EDITORIAL: This is not a lemon

Jan. 13, 2011

Looking out from my bedroom window at the wattage-buzzing streetlight I thought it was going to be huge.

 

Looking out from my bedroom window at the wattage-buzzing streetlight I thought it was going to be huge.

Wait, it was going to be bigger than huge. The line would start to form about an hour prior to opening, and then the lemonade would flow until the last drop relentlessly released itself from the big yellow decanter. As a 10-year-old marketer, I was resigned to the tools of my elementary schooling: paper, pen and tape. But I thought I had the pull of Apple’s 1984 campaign four years before its time. So I let my pen take over, and before long that powerful 8½- x 11-in. billboard was slapped to the concrete pole of illumination. It read: LEMONADE SALE ON FRIDAY. SIGN UP NOW FOR YOUR CHANCE AT PRIZES. I even braced the paper for inclement weather (it was covered in tape) and hung a pen beside it. Yes, now I thought this was going to be bigger than ever.

However, the next day came, and it didn’t come with any signatures or autographs. The next day after that came, and now I was losing money with this promotion: Somebody had stolen my new pen. And on the third day, the inner boasting turned into a bust.

Today, the Federal Highway Administration is living my puckered-out lemonade campaign. It has this undeniable product, but nobody is signing up for it. Well, OK, a few have so I guess it’s officially a notch above my marketing disaster. However, I believe the light will be shining on this one for quite some time.

HIPERPAV software, which determines early-age behavior in portland cement concrete, has been offered free since its first release in 1996. Two more versions have come and gone, and the momentum has been touch-and-go with contractors for over a decade. Actually, it has been more on the touchy side. I saw an hour of this sensitivity at the latest American Concrete Pavement Association annual meeting in Florida. George Delano of Granite Construction Inc. opened his session titled HIPERPAV: A Contractor’s Perspective with a strong, yet equally harsh, pubic-service announcement. When he asked how many people knew of the software, just about every hand waved. When he then asked how many used it, just one was left dangling. Comments about the software’s shortcomings were now being raised. One contractor wished the technology showed the effects of live traffic load. Another hoped a future version would include ternary mixes.
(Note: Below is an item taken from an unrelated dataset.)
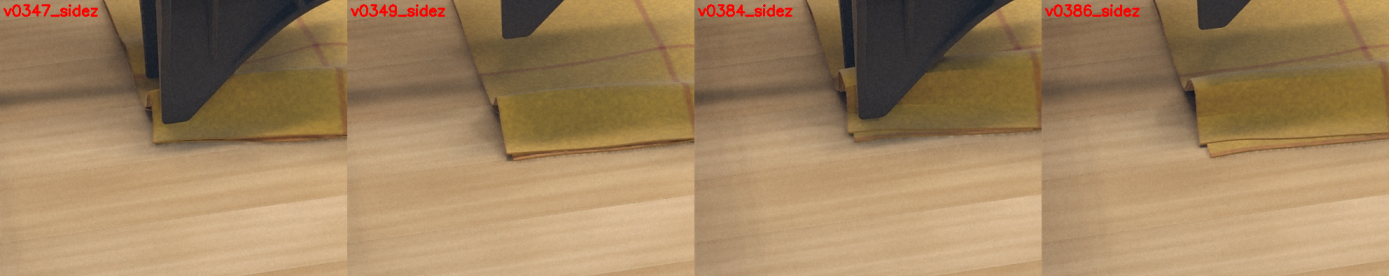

The doubt was prominent, until Delano made his own marketing pitch that was created with one elementary tool: real life. The state of California recently came out with a new requirement that calls for all road construction projects to have a Pavement Early Age Crack Mitigation System. This requires the prime to submit an analysis before the start of every working day, and it must use the HIPERPAV software. Delano’s real life without HIPERPAV story played out on Granite’s Highway 99 Atwater project. There, crews first paved in September before taking a break and returning in October. Welcoming them back were cracks of all varieties. It was later determined that thermal shrinkage and high restraint from a lean concrete base caused the breakdown, and cost the contractor $50,000 to fix. Delano said the mix was revised with less fly ash, an important step that HIPERPAV would have revealed. Granite is now using the software at bid time to determine if the required mix will do the job.

When a new concoction is served, this industry continues to take a long pause before taking a sip. What the FHWA needs to do is hold a series of seminars across the U.S. to shake all the uncertainty out. At the beginning of these sessions should be an open forum, where contractors can voice their reservations (and possible enhancements) to the FHWA. Those at the state level also need to be involved, and perhaps in no time both sides will be filling their cups with this technology. I wouldn’t recommend keeping this sales pitch on paper.